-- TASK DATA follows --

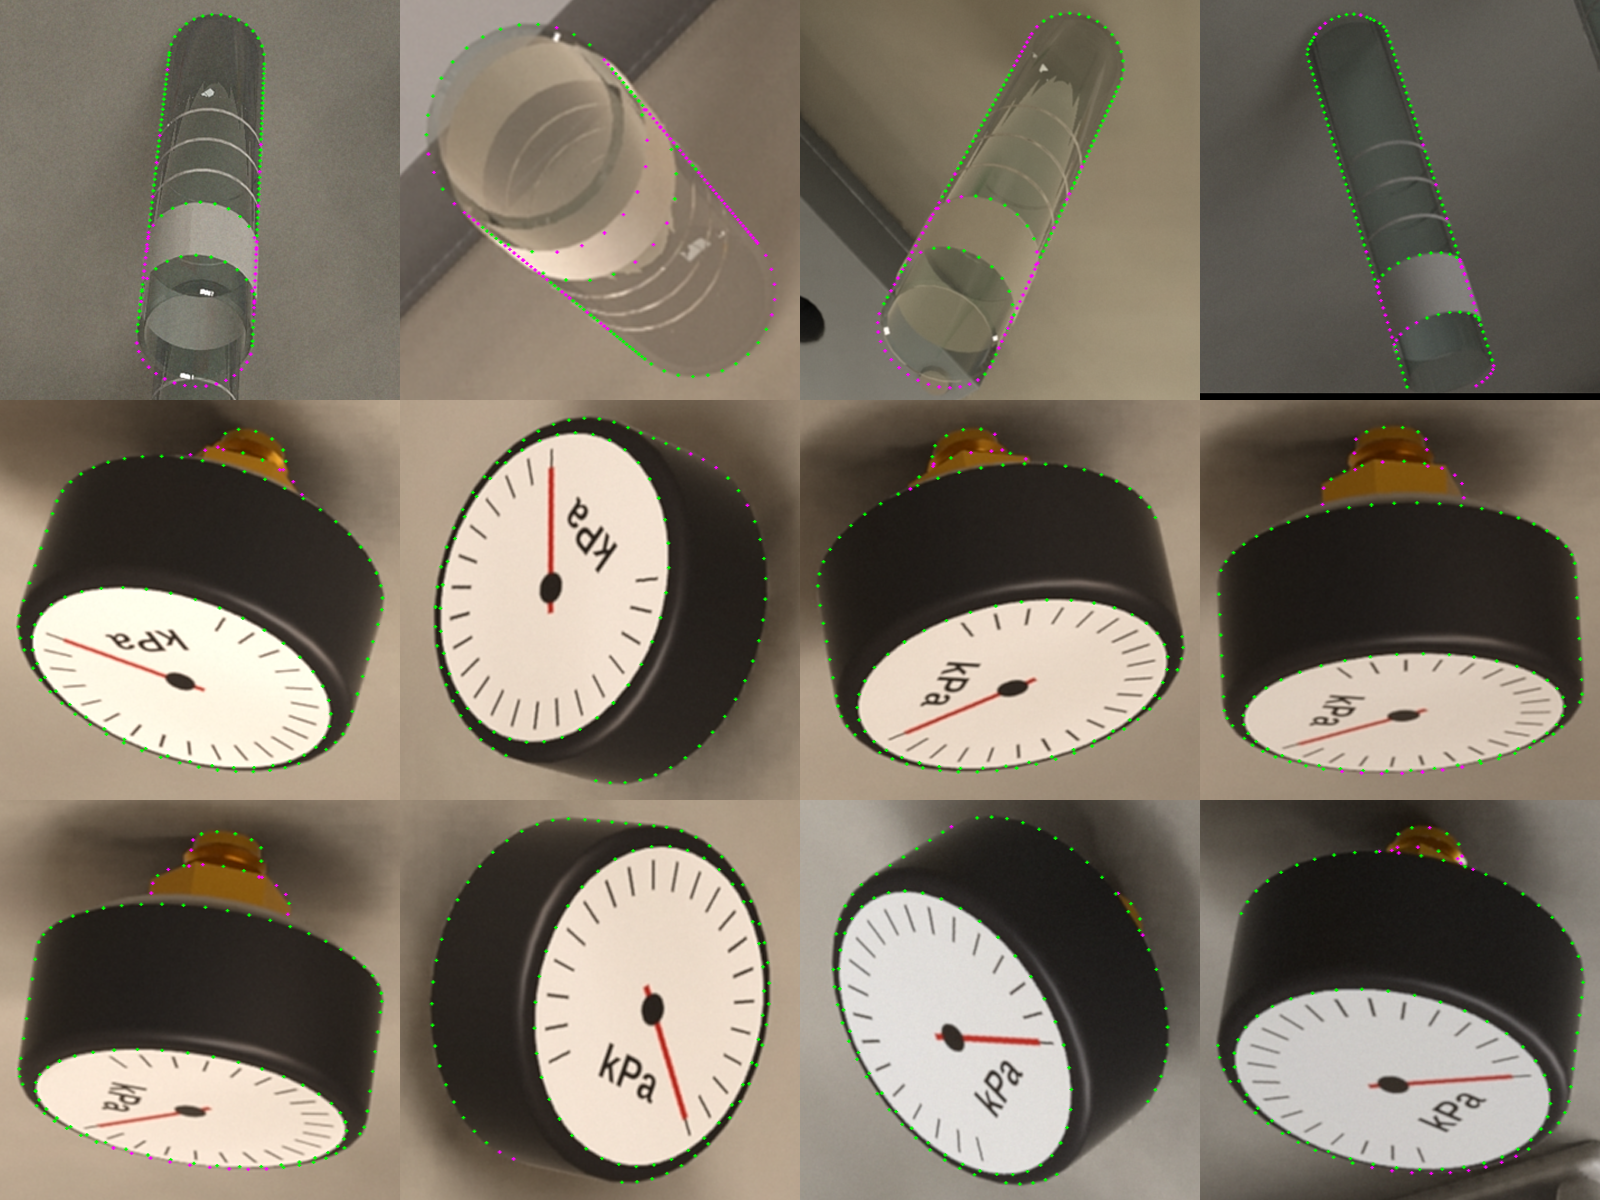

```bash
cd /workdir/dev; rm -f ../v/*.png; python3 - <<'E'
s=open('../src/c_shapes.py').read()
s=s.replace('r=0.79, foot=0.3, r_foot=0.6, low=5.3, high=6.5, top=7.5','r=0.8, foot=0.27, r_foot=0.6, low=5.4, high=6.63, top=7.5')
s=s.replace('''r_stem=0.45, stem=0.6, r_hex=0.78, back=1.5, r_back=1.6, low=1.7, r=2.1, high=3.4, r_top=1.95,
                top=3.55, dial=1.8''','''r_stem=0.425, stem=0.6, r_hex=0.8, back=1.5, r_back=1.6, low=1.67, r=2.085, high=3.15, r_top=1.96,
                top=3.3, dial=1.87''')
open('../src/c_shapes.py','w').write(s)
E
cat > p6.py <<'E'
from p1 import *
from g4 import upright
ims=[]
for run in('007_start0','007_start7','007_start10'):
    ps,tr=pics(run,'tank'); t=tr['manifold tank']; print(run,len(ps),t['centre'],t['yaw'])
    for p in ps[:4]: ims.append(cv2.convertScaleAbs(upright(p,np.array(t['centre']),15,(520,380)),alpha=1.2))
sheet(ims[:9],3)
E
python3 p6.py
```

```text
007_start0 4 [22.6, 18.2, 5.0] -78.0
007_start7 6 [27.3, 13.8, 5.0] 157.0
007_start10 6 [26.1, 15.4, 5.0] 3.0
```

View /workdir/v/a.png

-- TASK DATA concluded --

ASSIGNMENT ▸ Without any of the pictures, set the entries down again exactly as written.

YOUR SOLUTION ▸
```bash
cd /workdir/dev; rm -f ../v/*.png; python3 - <<'E'
s=open('../src/c_shapes.py').read()
s=s.replace('r=0.79, foot=0.3, r_foot=0.6, low=5.3, high=6.5, top=7.5','r=0.8, foot=0.27, r_foot=0.6, low=5.4, high=6.63, top=7.5')
s=s.replace('''r_stem=0.45, stem=0.6, r_hex=0.78, back=1.5, r_back=1.6, low=1.7, r=2.1, high=3.4, r_top=1.95,
                top=3.55, dial=1.8''','''r_stem=0.425, stem=0.6, r_hex=0.8, back=1.5, r_back=1.6, low=1.67, r=2.085, high=3.15, r_top=1.96,
                top=3.3, dial=1.87''')
open('../src/c_shapes.py','w').write(s)
E
cat > p6.py <<'E'
from p1 import *
from g4 import upright
ims=[]
for run in('007_start0','007_start7','007_start10'):
    ps,tr=pics(run,'tank'); t=tr['manifold tank']; print(run,len(ps),t['centre'],t['yaw'])
    for p in ps[:4]: ims.append(cv2.convertScaleAbs(upright(p,np.array(t['centre']),15,(520,380)),alpha=1.2))
sheet(ims[:9],3)
E
python3 p6.py
```

```text
007_start0 4 [22.6, 18.2, 5.0] -78.0
007_start7 6 [27.3, 13.8, 5.0] 157.0
007_start10 6 [26.1, 15.4, 5.0] 3.0
```

View /workdir/v/a.png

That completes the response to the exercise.